The fifth episode of Discovery's Project Earth, airing September 5th at 9pm EST, is called Infinite Winds. Infinite Winds is based on the idea that winds on the surface of the Earth are slowed down by obstacles on the ground. This makes it less ideal for wind turbines on the ground. If wind power generators are somehow placed in high altitudes, they will produce more power since wind speed is greater.
The Project Earth team demonstrates this idea by floating wind power generators high above the ground. I'm not quite sure exactly how they will be accomplishing this idea, but I can take a couple of guesses.
Perhaps the team will some sort of a blimp or balloon to get a long cord with numerous wind turbines spread across the cord. If this cord is anchored to the ground, this will allow the wind turbines to transfer their power to the power grid.

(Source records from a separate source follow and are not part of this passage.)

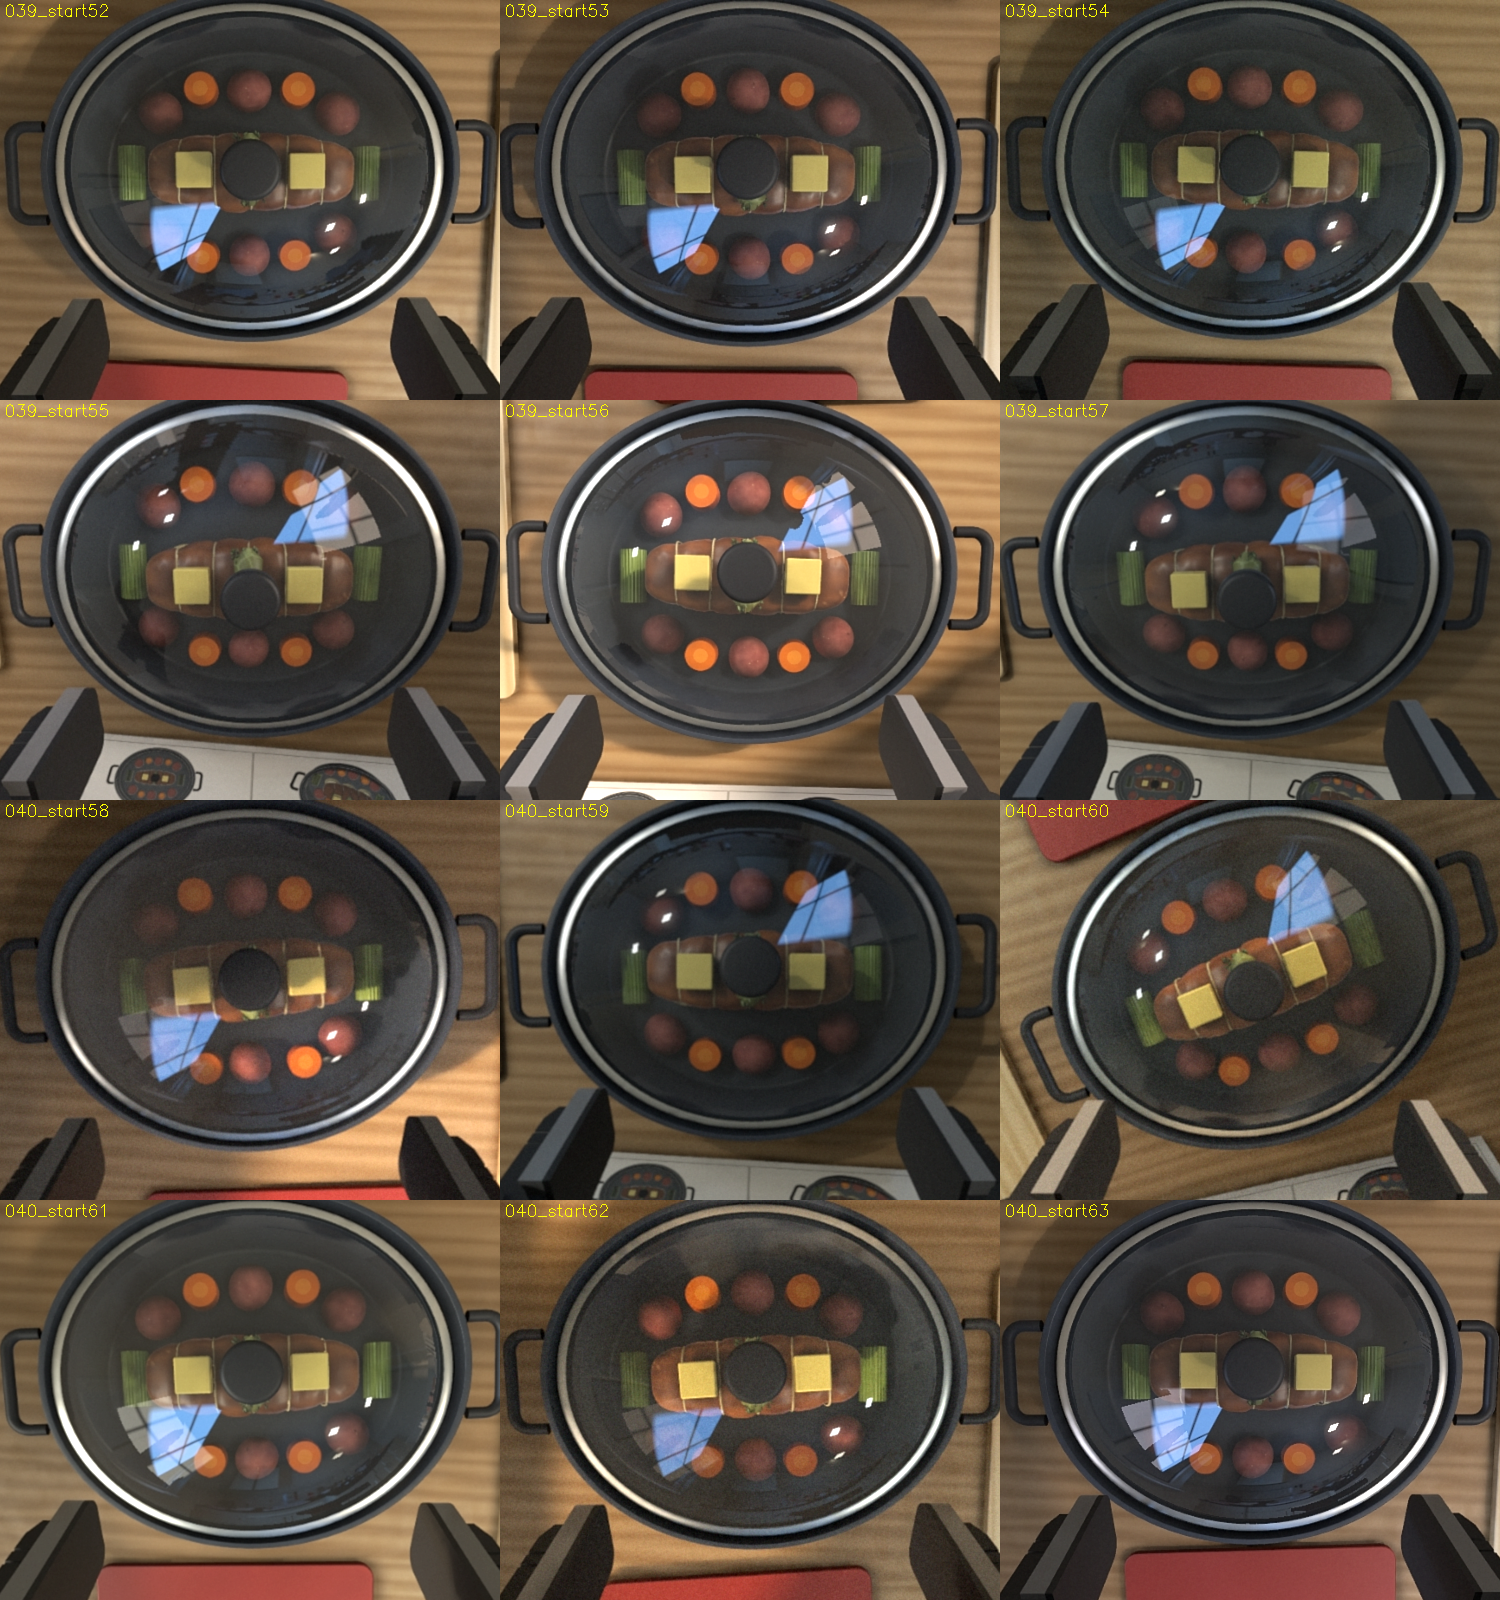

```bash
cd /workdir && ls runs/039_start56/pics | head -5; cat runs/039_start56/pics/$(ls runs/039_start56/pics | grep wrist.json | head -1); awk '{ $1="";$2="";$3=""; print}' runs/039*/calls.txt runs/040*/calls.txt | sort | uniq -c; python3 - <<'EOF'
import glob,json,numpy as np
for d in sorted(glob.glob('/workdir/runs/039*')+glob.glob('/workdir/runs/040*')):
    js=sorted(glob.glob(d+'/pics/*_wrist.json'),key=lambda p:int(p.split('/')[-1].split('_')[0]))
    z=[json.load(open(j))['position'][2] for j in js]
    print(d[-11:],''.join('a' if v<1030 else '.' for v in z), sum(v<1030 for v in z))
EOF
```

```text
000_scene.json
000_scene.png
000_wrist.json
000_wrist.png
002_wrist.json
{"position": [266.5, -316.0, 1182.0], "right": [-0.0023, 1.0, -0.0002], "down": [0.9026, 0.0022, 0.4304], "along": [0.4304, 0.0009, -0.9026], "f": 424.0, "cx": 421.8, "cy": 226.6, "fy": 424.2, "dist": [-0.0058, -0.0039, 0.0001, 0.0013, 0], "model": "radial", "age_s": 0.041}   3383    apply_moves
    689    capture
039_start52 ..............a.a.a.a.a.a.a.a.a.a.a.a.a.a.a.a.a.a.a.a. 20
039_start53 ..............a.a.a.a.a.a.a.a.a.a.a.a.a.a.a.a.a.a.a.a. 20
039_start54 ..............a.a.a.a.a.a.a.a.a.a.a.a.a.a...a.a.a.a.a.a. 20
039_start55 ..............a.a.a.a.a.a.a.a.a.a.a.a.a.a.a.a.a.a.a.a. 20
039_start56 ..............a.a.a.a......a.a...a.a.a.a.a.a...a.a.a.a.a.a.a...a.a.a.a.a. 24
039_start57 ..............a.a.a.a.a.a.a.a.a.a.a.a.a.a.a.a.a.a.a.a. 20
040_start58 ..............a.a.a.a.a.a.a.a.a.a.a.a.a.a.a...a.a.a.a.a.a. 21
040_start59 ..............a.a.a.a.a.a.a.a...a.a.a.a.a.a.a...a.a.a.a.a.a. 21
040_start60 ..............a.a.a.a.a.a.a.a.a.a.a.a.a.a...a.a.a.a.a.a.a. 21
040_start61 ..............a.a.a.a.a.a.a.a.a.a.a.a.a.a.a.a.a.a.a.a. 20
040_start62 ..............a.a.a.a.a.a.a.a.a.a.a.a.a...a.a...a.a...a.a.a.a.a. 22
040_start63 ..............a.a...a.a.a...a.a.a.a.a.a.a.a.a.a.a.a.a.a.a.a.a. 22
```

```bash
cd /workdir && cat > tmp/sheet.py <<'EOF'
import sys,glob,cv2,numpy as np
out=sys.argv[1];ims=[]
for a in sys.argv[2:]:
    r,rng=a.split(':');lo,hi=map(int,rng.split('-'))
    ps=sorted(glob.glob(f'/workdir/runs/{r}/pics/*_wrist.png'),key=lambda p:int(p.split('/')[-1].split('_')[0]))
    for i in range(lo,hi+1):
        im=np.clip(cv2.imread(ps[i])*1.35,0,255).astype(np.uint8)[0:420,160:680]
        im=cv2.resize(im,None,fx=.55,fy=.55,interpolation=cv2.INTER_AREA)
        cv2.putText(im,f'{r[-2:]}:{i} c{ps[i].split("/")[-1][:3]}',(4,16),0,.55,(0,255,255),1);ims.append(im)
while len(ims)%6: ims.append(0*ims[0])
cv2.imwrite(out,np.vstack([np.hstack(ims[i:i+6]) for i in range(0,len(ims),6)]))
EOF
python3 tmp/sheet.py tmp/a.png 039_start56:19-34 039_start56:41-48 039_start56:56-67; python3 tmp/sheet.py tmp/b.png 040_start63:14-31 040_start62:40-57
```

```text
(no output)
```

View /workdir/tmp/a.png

Or, maybe the Project Earth team will create a ladder mill wind power generator. A ladder mill is comprised of a looped cord with wings spaced out across it. The wings going up provide lift which lifts the cord up and the wings going down provide drag pulling the cord down. This cord can help spin turbines on the ground to produce electricity.
There are a few ideas going around, let's see their plan in action.
Update from the show:
According to the Project Earth team, their plan is to engineer a new type of wind turbine that can be deployed high above the ground where surface obstacles do not interfere with wind currents.
After several tests, the team determined if they can send a large balloon filled with helium, more precisely a "rotating airship," and have it spin on its horizontal axis, they will be able to produce power. This is due to constant strong upper level winds. Their target for the placement of the rotating airship is between 300 and 1,000 feet above the ground. If they don't send the airship high enough, surface winds produce turbulence since many obstacles on the ground can change the direction of the wind.
The team would like to test their Infinite Winds theory with a one ton rotating airship 300 feet in the air tethered to the ground where the energy produced by its generators will be fed into the power grid.
Before they can try their large scale test, the Project Earth team tests several models in a GM wind tunnel.
Initial tests show that their first model would not work too well. The first model had no stabilization rudder and because of this, the model not only spun on its horizontal axis, it also spun on its vertical axis. This made the model spin uncontrollably.
The next model used three rudders, one in the middle and two at each end. This, like the first model, was not designed well. It spun uncontrollably as well.
The third and final model finally passed the wind tunnel test. The final model used a single rudder in the center. The single rudder helped keep air pressure high near the center of the turbine and allowed it to spin with precision.
The tether for the rotating airship is made with strands of copper wrapped inside vectran fibers. Vectran fibers are plastic based fibers that are very light and are super strong. Nine-tenths of an inch in diameter of vectran fibers can hold over six tons of weight.
As the team began producing their final test, they realized that the model could be further refined. Instead of straight edges the final model used chevron shaped blades. Using this design the chevron shaped blades will put further pressure on the central rudder stabilizing the turbine further.
Although with the many flaws, the design was considered successful. The model produced 200 watts of electricity.
After the success, the team considered what if this idea was perfect and it caught on with society. If they made 1.1 million aerial turbines at 1.5 mega watts each, it would be able to replace over 1,000 coal power plants. If they made even more, 9.5 million more, it would replace 15,000 coal power plants and save up to 85% of current carbon emissions.
The logistics and refining the technology are the major drawbacks. In order to make 9.5 million airships, 430,000,000,000 cubic meters of helium are necessary which is twenty-five times more than the current rate of production. If they can overcome these obsticles, they may have a way to harness wind energy.